"ACORN did absolutely nothing wrong" no longer true

You don’t have to assume such a process is in place – there is such a process in place. The evidence that this is so is that, by law, all voter registration forms must be submitted. But you knew that, right?

And this has nothing to do with submission of voter registration forms, but rather with already existing registered voters.

Acknowledged, although I did so in terms of money and not effort. Clearly your hypothetical is possible in the modal logic sense; practically speaking – in terms of a “fundamental threat to democracy” – not so much, I think.

I said it can do so. Which is why it was prosecuted. Which is why the crime was described as a vandalism of the electoral rolls.

Which is why ACORN really should not have done it again.

Was paying employees for each registration illegal in Washington?

The article does not say but near as I can tell the employees were prosecuted for registration fraud.

In which case ACORN did not do it “again”. The laws broken in each case were different.

It’s also the day workers hired by ACORN that did that, not ACORN itself. ACORN was the defrauded party, not the defrauders.

Was it a day worker who told the registration-gatherers that they’d get extra money for making their “quota?”

Was telling them that registration fraud? no.

Quotas are measurable. It is difficult to assess how hard someone works . So you assign quotas to make them more productive. The theory is good but in practice some employees will cheat to take the heat off and to save their jobs. Quotas are quite common though.

Was it against the law in Nevada? Yes.

Again, was that action taken by day laborers?

Not in Washington, as far as I can tell. That’s where Moto’s story happened. Nevada has nothing to do with it.

Sorry, I lost the thread of the thread, so to speak. As I mentioned above, I’m exceptionally far behind on this monstrosity, and to be candid, I’m no longer very interested. There are other, far more interesting threads for me to read on the Dope, and when I’ve finished those there’s still plenty of free porn out there. I’ve said my piece. You’re being an obstinate ass (and I’m on your freakin’ SIDE, fertheluvaMike) with your refusal to make the TEENSY concession that a minor qualification of your assertion would constitute; and Bricker’s gleeful gloating is unseemly (and I’ll note that wrt the larger question of whether ACORN got a raw deal, HE’S on your freakin’ side, too :rolleyes:).

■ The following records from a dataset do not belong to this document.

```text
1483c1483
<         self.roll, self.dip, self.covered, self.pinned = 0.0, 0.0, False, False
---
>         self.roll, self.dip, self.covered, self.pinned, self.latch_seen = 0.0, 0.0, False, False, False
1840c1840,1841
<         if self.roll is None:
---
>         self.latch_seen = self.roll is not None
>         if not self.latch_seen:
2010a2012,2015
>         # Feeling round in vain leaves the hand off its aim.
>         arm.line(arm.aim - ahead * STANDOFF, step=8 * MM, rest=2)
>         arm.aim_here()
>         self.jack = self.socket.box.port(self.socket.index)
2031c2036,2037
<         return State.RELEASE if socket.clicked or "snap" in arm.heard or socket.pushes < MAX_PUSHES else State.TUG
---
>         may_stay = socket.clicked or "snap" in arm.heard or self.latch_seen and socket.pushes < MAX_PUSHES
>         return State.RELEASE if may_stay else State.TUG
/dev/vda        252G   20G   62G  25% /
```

Y’all have fun with the rest of it.

A couple of minor, trivial points left out of the original quotation/cite, no doubt in the interests of brevity.

And while you’re about it, where does the quote that begins “Ladies and gentlemen…” appear in the cited article?

Did I miss your reaction to the discovery that Diogenes was not speaking figuratively or with hyperbole, but literally?

In one sense, you are right. And please note again that my criticisms of ACORN all this time, across all of these threads, amount to a belief that they ran their various organizations in a slipshod fashion and in this way permitted this long list of things to happen.

ACORN entered into a consent decree with King County - in exchange for the $25,000, reform of their procedures and a clean record in the future they wouldn’t be prosecuted for that instance of fraud.

Consent decree is linked here.

And while ACORN stipulates in this decree that they deny wrongdoing, that doesn’t mean much. They agreed to the decree and its terms.

Also, this is from the Revised Code of Washington State:

So we seem to have settled this - the law in Washington State appears to be similar to that in Nevada. ACORN had no excuse here.

Except for where that quote came from, since it does’t appear in the linked article? The one that starts with “Ladies and gentlemen…”?

It’s there. Sixth paragraph.

I did not immediately reply since I had no idea what you were talking about.

Well, I’ll be dipped, so it is! As Eugene V. Debs is my witness, I looked at that thing about five-ten times, and didn’t see it. Apology duly rendered.

Oh, sorry. Bad,** Diogenes**, bad! Go lay down by your water dish!

No problem. That sort of thing is happening to me more and more as I get a little older - and you obviously have a head start there.

They stopped making browsers with Ctrl+F?

Don’t confuse the poor gentleman - it’s past suppertime now.